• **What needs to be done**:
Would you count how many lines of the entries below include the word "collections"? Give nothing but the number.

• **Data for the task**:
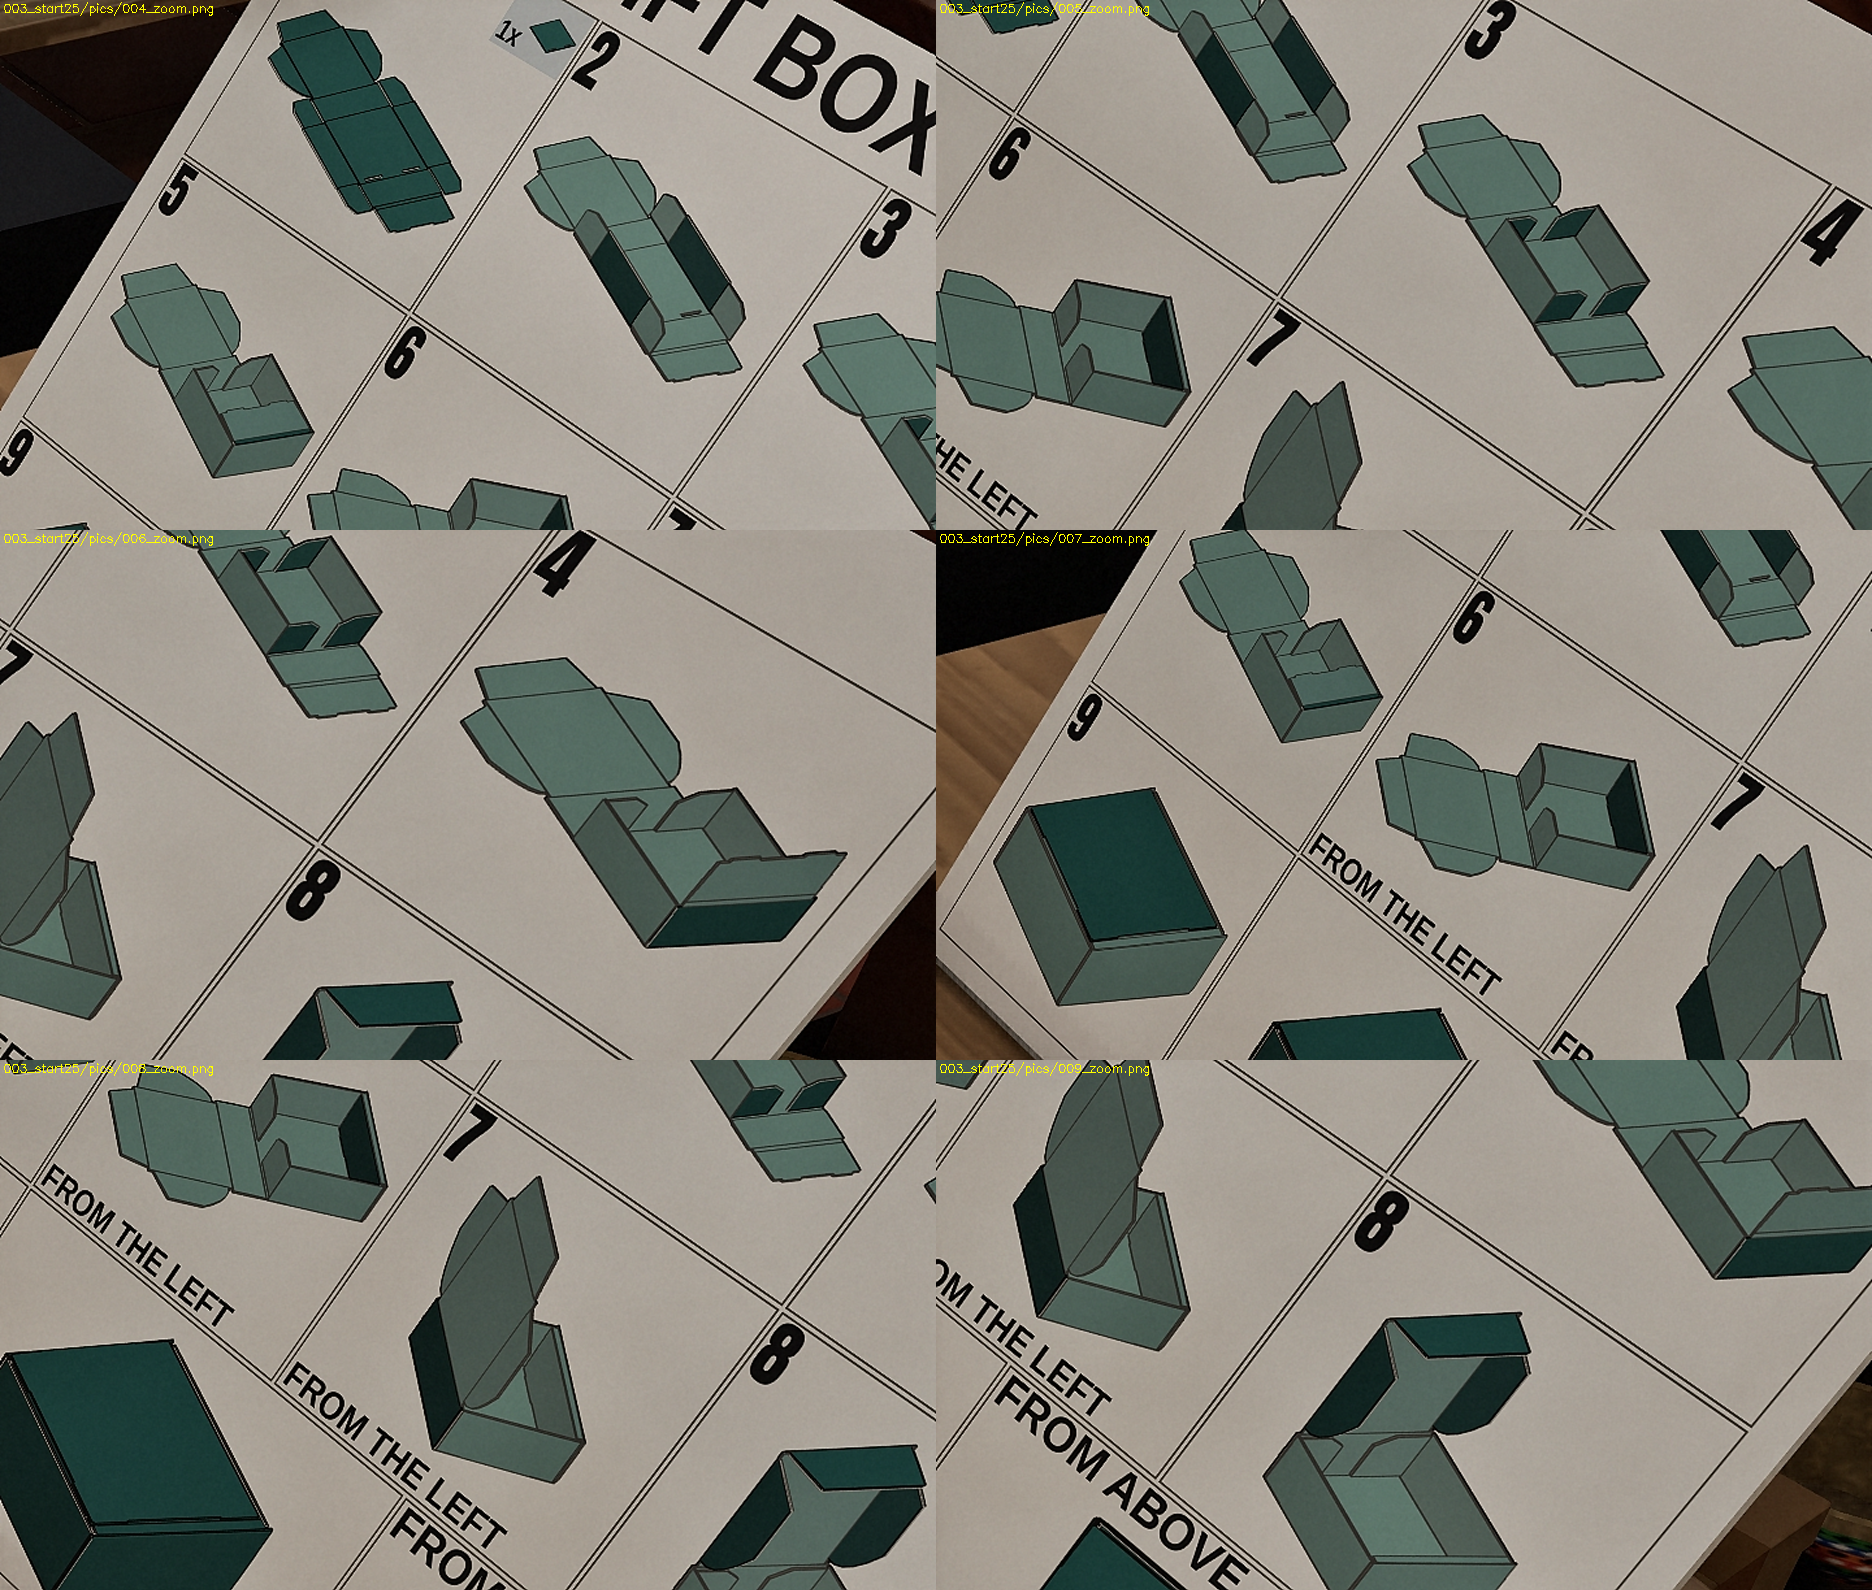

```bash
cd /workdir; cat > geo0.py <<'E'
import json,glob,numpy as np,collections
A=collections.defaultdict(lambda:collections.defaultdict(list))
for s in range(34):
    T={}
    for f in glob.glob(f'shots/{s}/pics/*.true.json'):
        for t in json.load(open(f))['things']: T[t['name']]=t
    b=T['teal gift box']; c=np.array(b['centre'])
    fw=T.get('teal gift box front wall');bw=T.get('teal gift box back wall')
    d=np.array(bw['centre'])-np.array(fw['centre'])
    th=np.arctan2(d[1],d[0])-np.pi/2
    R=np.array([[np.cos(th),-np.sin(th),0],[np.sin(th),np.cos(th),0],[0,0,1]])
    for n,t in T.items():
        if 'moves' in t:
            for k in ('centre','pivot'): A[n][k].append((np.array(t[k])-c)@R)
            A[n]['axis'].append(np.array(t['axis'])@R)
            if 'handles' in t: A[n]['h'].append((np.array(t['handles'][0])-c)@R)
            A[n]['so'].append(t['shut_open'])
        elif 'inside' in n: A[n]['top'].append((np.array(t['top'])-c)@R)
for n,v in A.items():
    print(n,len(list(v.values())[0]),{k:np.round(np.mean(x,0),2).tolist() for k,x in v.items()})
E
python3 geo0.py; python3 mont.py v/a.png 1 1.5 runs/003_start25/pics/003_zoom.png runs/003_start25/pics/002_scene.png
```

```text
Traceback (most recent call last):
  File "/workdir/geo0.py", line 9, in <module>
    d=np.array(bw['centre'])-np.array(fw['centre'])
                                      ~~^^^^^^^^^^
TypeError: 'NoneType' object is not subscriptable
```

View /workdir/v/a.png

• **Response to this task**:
2